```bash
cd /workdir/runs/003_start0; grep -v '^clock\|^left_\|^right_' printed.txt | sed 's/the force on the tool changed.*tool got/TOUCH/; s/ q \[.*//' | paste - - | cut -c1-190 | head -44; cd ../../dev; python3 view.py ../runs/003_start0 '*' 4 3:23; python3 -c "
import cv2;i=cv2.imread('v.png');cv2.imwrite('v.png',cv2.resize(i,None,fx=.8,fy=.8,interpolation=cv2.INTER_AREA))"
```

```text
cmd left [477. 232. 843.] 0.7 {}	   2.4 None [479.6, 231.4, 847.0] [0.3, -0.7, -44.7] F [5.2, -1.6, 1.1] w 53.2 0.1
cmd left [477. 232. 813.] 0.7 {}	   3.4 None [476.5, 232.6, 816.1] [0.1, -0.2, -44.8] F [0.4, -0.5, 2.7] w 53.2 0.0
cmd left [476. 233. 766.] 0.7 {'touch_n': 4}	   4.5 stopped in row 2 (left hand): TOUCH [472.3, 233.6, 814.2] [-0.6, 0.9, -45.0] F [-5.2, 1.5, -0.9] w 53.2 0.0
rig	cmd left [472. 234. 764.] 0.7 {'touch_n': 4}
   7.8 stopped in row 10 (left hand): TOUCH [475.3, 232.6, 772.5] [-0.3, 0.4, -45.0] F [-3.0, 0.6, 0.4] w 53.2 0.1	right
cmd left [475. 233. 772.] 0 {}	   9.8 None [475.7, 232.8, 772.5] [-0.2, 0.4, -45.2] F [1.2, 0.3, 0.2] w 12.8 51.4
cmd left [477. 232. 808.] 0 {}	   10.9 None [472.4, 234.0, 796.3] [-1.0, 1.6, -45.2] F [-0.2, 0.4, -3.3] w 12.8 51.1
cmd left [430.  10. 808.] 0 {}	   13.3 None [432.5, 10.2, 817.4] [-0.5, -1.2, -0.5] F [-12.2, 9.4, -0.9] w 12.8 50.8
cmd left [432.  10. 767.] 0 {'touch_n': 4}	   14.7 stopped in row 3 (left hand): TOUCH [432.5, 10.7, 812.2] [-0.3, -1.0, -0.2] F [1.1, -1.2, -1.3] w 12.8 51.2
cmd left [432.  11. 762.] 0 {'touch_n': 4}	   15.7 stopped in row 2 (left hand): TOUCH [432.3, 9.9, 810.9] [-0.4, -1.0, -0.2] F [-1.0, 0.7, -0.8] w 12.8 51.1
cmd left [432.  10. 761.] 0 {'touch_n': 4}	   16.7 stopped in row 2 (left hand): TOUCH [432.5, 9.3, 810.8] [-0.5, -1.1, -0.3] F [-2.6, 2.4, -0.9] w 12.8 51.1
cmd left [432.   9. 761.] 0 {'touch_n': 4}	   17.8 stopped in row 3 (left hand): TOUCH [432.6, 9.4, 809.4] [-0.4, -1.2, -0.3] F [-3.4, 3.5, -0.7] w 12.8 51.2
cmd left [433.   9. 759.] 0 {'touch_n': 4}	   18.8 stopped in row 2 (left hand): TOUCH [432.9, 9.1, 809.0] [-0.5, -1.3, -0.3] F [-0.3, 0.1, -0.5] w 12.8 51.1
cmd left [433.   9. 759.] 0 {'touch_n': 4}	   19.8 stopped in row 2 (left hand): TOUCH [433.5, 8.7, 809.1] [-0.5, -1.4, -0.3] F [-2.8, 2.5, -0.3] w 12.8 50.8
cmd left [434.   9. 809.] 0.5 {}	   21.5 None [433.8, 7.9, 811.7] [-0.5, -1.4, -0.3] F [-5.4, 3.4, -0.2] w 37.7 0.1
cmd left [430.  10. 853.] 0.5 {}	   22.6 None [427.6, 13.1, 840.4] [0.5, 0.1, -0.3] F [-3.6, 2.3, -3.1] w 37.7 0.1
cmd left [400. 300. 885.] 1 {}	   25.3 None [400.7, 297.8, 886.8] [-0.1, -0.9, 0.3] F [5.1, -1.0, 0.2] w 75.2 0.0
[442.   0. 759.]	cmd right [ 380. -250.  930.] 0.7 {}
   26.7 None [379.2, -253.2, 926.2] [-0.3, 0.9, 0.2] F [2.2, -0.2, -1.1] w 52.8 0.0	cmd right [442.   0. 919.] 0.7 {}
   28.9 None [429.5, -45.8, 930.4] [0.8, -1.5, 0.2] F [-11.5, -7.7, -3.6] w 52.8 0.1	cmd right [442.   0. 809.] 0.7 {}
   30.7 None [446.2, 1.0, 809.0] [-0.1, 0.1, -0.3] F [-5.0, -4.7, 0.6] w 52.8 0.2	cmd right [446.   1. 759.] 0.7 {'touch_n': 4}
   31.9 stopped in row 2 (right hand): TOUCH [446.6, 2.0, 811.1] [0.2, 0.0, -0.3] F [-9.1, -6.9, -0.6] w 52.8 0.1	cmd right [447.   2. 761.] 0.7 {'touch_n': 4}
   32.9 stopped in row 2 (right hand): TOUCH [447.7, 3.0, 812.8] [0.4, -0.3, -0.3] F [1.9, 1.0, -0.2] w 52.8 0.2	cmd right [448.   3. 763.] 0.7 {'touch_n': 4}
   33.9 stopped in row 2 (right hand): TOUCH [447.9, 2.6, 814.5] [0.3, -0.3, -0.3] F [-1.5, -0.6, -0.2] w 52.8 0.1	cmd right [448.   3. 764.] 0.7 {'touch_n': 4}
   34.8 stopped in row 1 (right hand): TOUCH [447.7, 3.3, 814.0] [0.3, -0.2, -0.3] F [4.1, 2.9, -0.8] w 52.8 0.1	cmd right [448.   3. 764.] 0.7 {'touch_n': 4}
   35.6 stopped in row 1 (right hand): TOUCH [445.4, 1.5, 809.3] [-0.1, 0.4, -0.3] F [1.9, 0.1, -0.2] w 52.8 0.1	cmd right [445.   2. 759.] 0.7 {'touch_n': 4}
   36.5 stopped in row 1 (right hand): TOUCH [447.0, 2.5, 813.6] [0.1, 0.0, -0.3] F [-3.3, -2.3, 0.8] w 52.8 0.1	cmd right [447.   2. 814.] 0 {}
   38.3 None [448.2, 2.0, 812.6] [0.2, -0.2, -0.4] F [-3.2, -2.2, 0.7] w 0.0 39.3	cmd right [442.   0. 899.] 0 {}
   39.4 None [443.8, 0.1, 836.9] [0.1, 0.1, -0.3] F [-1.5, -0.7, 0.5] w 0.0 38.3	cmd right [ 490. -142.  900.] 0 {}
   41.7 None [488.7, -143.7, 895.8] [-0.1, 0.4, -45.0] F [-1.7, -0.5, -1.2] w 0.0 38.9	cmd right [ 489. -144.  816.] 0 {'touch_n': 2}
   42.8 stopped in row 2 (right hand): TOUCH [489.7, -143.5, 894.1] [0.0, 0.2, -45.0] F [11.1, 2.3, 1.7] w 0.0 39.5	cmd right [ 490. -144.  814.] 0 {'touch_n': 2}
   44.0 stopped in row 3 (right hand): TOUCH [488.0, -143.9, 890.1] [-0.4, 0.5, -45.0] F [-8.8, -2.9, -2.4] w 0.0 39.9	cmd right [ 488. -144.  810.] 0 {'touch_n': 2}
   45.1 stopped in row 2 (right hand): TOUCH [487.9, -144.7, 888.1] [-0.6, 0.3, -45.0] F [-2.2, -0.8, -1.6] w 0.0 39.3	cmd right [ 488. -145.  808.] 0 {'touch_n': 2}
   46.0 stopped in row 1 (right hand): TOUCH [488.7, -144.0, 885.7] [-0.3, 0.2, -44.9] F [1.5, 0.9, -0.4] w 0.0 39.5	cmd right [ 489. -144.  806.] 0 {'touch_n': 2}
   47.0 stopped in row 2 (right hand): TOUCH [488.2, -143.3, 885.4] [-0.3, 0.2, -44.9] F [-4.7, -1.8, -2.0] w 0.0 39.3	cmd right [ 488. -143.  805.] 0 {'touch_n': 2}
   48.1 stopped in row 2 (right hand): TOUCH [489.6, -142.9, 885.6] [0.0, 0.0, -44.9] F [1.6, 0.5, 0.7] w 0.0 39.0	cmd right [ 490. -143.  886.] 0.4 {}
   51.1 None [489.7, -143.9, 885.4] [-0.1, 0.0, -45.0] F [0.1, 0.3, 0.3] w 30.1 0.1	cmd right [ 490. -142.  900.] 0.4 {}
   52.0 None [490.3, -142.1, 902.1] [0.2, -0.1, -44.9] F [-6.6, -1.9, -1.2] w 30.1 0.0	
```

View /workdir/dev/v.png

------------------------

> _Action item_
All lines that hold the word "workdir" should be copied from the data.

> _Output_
cd /workdir/runs/003_start0; grep -v '^clock\|^left_\|^right_' printed.txt | sed 's/the force on the tool changed.*tool got/TOUCH/; s/ q \[.*//' | paste - - | cut -c1-190 | head -44; cd ../../dev; python3 view.py ../runs/003_start0 '*' 4 3:23; python3 -c "
View /workdir/dev/v.png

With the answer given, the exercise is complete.